StarHub slipped 4.4 per cent - or 16 cents - to $3.47, and Singtel dipped 2.5 per cent - or 10 cents - to $3.87.
Last December, Australian telecommunications firm TPG won the rights to launch Singapore's newest telco in 13 years with its aggressive $105 million bid, and the stocks of the three local telcos tumbled again.
Singtel shares were least affected, paring 0.8 per cent to $3.73, but StarHub slid 3.1 per cent to $2.81, and M1 sank 3.47 per cent to $1.95.
MyRepublic's announcement last week caused a blip on these stocks the next day.
On July 7, Singtel was one of the most active stocks of the day, and it had a 0.52 per cent decline.
M1 fell 0.47 per cent, and StarHub saw a 0.74 per cent dip.
Analysts expect more impact.
OCBC analyst Eugene Chua said in a note on July 7: "In our view, the impending entry of MyRepublic will further intensify competition within the industry even before TPG's launch of their services and put an even greater pressure on average revenue per user in a saturated market."
He maintained a neutral rating for the telecom sector pending further details.
Telco stocks in Singapore, which arguably belong to the defensive category, might no longer be as resilient - SGX statistics showed that the sector was the only one to register a year-on-year drop, with a 9.2 per cent fall.
In the year-to-date, results were more positive, with a 3 per cent total return.
Nonetheless, it is still the second poorest performer, tying with the energy sector. The healthcare sector was the worst performer, which saw a 2 per cent decline.
Analysts pointed out that an additional competitor will affect some telcos more than others, especially in Singapore, which has a mobile penetration rate of around 150 per cent.
Singtel, the biggest local telco, would probably be the least affected as its exposure to the Singapore market is smaller. It owns Optus, the second largest telecommunications company in Australia and has stakes in various telco firms in Indonesia, India and Thailand.
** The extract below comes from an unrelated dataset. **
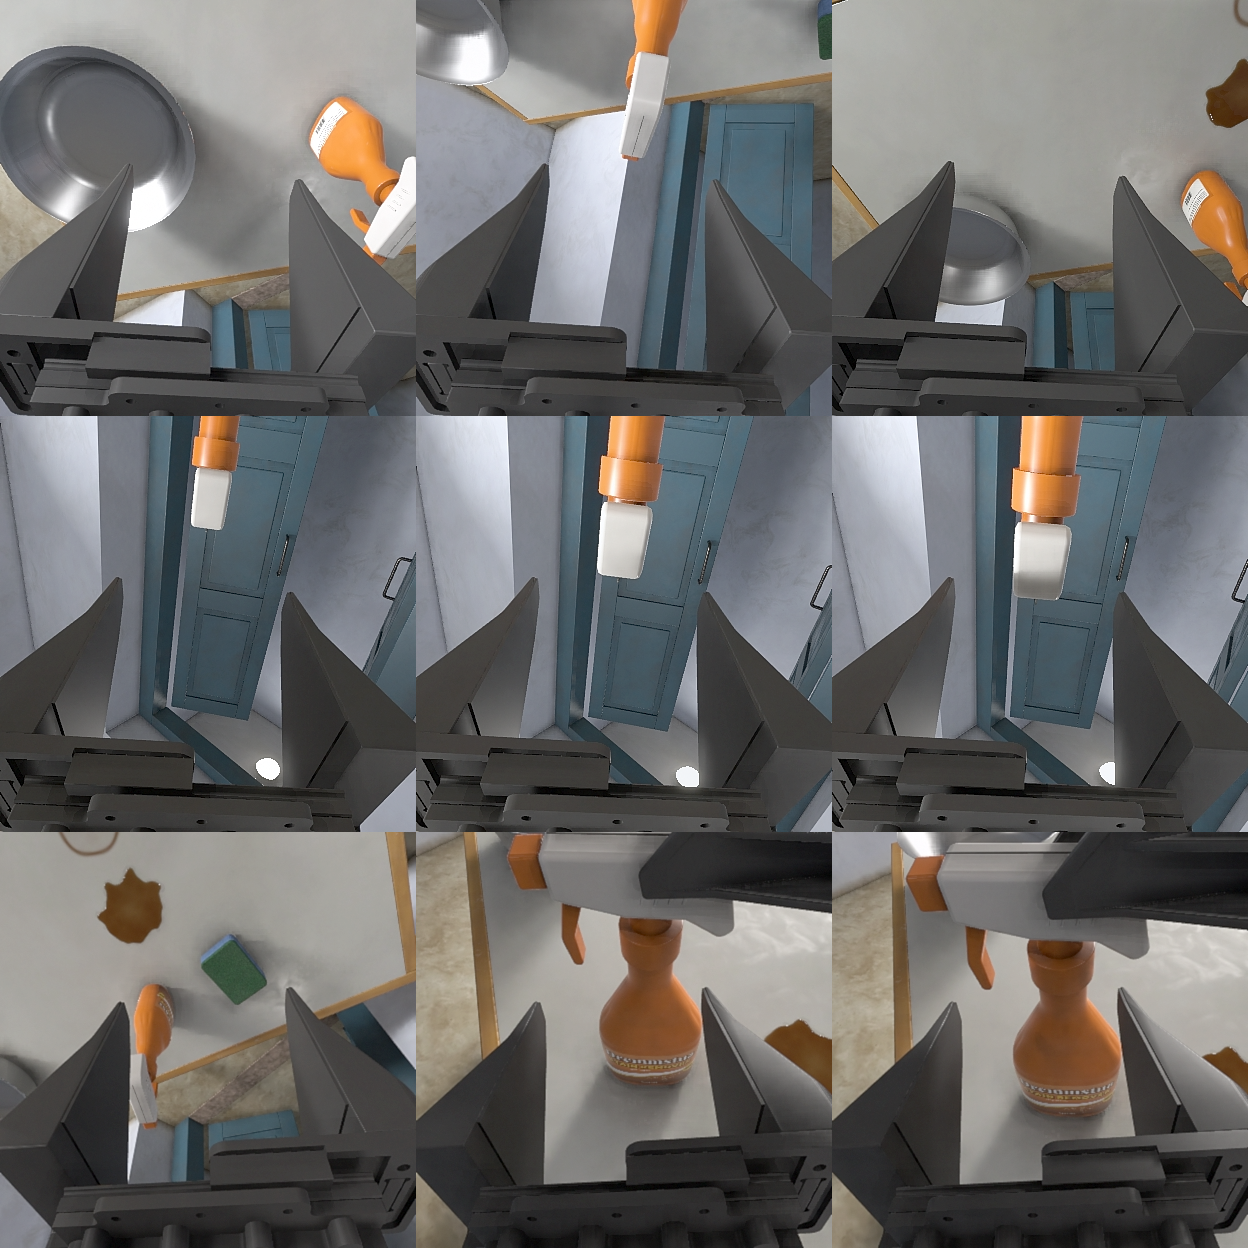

A Credit Suisse report last September noted that M1 is likely to be most impacted, as 90 per cent of its service revenue comes from the mobile segment.
StarHub will also be affected by the rising competition in the mobile sector, as about 56 per cent of its service revenue comes from the mobile market.
"However, compared to M1, StarHub is better placed given its better bundling proposition and its much stronger footing in fixed-network services," wrote Mr Varun Ahuja.
"That said, we think StarHub's bundling proposition is likely to lose sheen in the medium to longer term with the emergence of IPTV boxes and over-the-top services."
The telcos are doing their best to deal with the impending competition.
For example, M1 and StarHub signed a memorandum of understanding to study potential further collaboration in mobile infrastructure sharing in January, which will allow both firms to roll out more cost effective next-generation networks to meet the fast growing demand of mobile data services, according to a press release.
Happenings at the three telcos
On Tuesday, Singtel's broadband subsidiary NetLink Trust priced its initial public offering at 81 cents a unit, making the $2.3 billion offer the biggest here in six years.
NetLink owns and operates the passive infrastructure for Singapore's next-generation national broadband network.
After this divestment, Singtel will hold less than a 25 per cent stake in NetLink.
Before MyRepublic's declaration that it would not be buying M1, speculation was also rife about takeover plans at the telco.
It included talks of a possible merger with StarHub, which was later quashed.
Stocks of M1 initially gained 7.88 per cent after M1's three biggest shareholders said they were undertaking a strategic review of their stakes in the telco.
StarHub announced last week that it has reached an agreement to acquire the remaining 49 per cent stake in Accel Systems & Technologies in two phases.
Following the completion of the two phases, Accel will be a wholly-owned subsidiary of StarHub.
Mr Tan Tong Hai, chief executive officer of StarHub, said: "Accel's cyber security solutions complement our network-based capabilities, making us well-placed to compete in major government and commercial cyber security tenders."